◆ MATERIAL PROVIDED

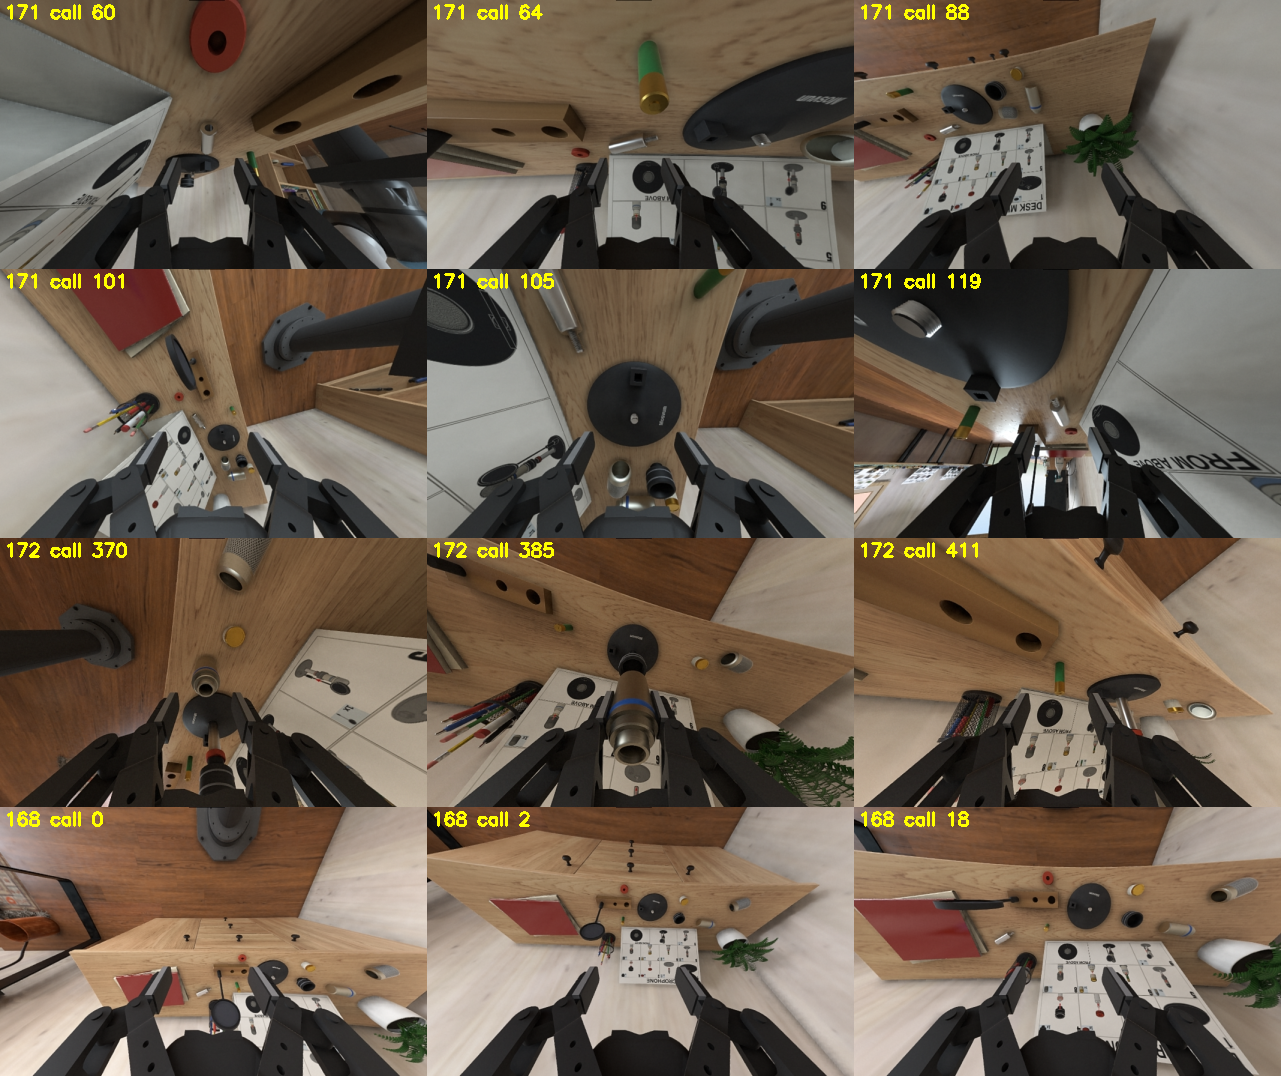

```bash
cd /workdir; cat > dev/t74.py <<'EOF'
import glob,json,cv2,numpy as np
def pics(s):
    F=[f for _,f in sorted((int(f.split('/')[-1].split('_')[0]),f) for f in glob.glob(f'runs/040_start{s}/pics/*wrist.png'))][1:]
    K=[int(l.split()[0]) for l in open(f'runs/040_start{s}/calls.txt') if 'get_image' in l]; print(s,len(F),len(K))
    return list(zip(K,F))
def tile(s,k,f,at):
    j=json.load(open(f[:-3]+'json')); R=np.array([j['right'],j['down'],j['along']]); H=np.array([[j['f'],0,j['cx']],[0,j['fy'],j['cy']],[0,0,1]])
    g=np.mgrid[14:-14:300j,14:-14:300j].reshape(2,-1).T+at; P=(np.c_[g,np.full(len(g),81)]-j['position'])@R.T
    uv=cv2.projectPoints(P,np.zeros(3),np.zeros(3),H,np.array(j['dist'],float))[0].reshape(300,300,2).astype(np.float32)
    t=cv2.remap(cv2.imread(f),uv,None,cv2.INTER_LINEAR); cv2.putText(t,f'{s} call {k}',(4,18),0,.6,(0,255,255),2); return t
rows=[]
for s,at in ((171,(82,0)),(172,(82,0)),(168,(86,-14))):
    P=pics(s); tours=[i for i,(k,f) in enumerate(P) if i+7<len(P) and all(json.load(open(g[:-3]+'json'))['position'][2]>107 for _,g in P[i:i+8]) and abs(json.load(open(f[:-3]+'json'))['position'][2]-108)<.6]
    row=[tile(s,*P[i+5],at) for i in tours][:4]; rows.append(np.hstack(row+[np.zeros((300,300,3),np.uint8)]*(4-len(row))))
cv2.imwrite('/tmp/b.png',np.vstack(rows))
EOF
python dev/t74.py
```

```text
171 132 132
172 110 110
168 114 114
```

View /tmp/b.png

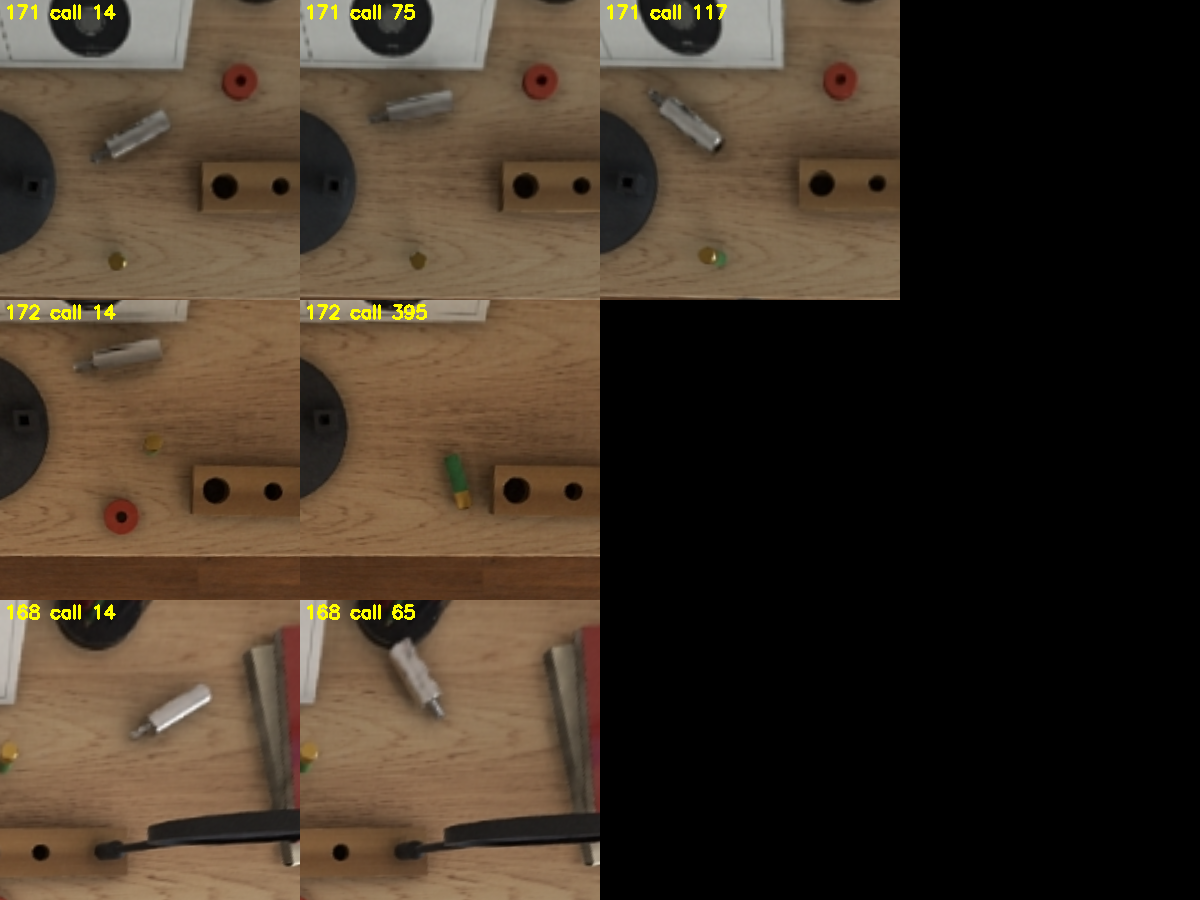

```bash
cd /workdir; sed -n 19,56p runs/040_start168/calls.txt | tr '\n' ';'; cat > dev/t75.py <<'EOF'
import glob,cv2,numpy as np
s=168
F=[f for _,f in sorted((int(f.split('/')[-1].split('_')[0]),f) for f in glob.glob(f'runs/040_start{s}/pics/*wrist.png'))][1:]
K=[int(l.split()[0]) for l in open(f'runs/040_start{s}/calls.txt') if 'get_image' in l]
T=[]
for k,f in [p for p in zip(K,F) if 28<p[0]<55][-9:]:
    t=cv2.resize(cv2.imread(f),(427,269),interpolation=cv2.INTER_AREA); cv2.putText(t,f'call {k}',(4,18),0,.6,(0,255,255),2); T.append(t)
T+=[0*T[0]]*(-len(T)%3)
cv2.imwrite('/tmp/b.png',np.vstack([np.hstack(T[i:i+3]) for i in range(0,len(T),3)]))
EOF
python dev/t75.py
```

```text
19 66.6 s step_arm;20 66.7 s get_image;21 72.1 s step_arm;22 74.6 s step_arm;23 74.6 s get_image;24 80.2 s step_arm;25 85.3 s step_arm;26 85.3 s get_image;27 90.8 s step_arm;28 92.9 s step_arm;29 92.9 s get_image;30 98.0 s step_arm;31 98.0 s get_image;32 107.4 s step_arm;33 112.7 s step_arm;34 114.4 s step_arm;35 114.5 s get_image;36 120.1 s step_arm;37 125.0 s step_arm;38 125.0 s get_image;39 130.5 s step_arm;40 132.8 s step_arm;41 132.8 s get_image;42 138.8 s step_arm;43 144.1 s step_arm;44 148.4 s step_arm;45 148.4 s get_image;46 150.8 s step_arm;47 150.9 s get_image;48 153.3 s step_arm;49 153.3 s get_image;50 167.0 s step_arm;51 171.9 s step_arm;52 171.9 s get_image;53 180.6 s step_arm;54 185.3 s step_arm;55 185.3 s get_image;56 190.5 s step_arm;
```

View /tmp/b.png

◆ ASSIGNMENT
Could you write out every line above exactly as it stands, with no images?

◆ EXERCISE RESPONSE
```bash
cd /workdir; cat > dev/t74.py <<'EOF'
import glob,json,cv2,numpy as np
def pics(s):
    F=[f for _,f in sorted((int(f.split('/')[-1].split('_')[0]),f) for f in glob.glob(f'runs/040_start{s}/pics/*wrist.png'))][1:]
    K=[int(l.split()[0]) for l in open(f'runs/040_start{s}/calls.txt') if 'get_image' in l]; print(s,len(F),len(K))
    return list(zip(K,F))
def tile(s,k,f,at):
    j=json.load(open(f[:-3]+'json')); R=np.array([j['right'],j['down'],j['along']]); H=np.array([[j['f'],0,j['cx']],[0,j['fy'],j['cy']],[0,0,1]])
    g=np.mgrid[14:-14:300j,14:-14:300j].reshape(2,-1).T+at; P=(np.c_[g,np.full(len(g),81)]-j['position'])@R.T
    uv=cv2.projectPoints(P,np.zeros(3),np.zeros(3),H,np.array(j['dist'],float))[0].reshape(300,300,2).astype(np.float32)
    t=cv2.remap(cv2.imread(f),uv,None,cv2.INTER_LINEAR); cv2.putText(t,f'{s} call {k}',(4,18),0,.6,(0,255,255),2); return t
rows=[]
for s,at in ((171,(82,0)),(172,(82,0)),(168,(86,-14))):
    P=pics(s); tours=[i for i,(k,f) in enumerate(P) if i+7<len(P) and all(json.load(open(g[:-3]+'json'))['position'][2]>107 for _,g in P[i:i+8]) and abs(json.load(open(f[:-3]+'json'))['position'][2]-108)<.6]
    row=[tile(s,*P[i+5],at) for i in tours][:4]; rows.append(np.hstack(row+[np.zeros((300,300,3),np.uint8)]*(4-len(row))))
cv2.imwrite('/tmp/b.png',np.vstack(rows))
EOF
python dev/t74.py
```

```text
171 132 132
172 110 110
168 114 114
```

View /tmp/b.png


```bash
cd /workdir; sed -n 19,56p runs/040_start168/calls.txt | tr '\n' ';'; cat > dev/t75.py <<'EOF'
import glob,cv2,numpy as np
s=168
F=[f for _,f in sorted((int(f.split('/')[-1].split('_')[0]),f) for f in glob.glob(f'runs/040_start{s}/pics/*wrist.png'))][1:]
K=[int(l.split()[0]) for l in open(f'runs/040_start{s}/calls.txt') if 'get_image' in l]
T=[]
for k,f in [p for p in zip(K,F) if 28<p[0]<55][-9:]:
    t=cv2.resize(cv2.imread(f),(427,269),interpolation=cv2.INTER_AREA); cv2.putText(t,f'call {k}',(4,18),0,.6,(0,255,255),2); T.append(t)
T+=[0*T[0]]*(-len(T)%3)
cv2.imwrite('/tmp/b.png',np.vstack([np.hstack(T[i:i+3]) for i in range(0,len(T),3)]))
EOF
python dev/t75.py
```

```text
19 66.6 s step_arm;20 66.7 s get_image;21 72.1 s step_arm;22 74.6 s step_arm;23 74.6 s get_image;24 80.2 s step_arm;25 85.3 s step_arm;26 85.3 s get_image;27 90.8 s step_arm;28 92.9 s step_arm;29 92.9 s get_image;30 98.0 s step_arm;31 98.0 s get_image;32 107.4 s step_arm;33 112.7 s step_arm;34 114.4 s step_arm;35 114.5 s get_image;36 120.1 s step_arm;37 125.0 s step_arm;38 125.0 s get_image;39 130.5 s step_arm;40 132.8 s step_arm;41 132.8 s get_image;42 138.8 s step_arm;43 144.1 s step_arm;44 148.4 s step_arm;45 148.4 s get_image;46 150.8 s step_arm;47 150.9 s get_image;48 153.3 s step_arm;49 153.3 s get_image;50 167.0 s step_arm;51 171.9 s step_arm;52 171.9 s get_image;53 180.6 s step_arm;54 185.3 s step_arm;55 185.3 s get_image;56 190.5 s step_arm;
```

View /tmp/b.png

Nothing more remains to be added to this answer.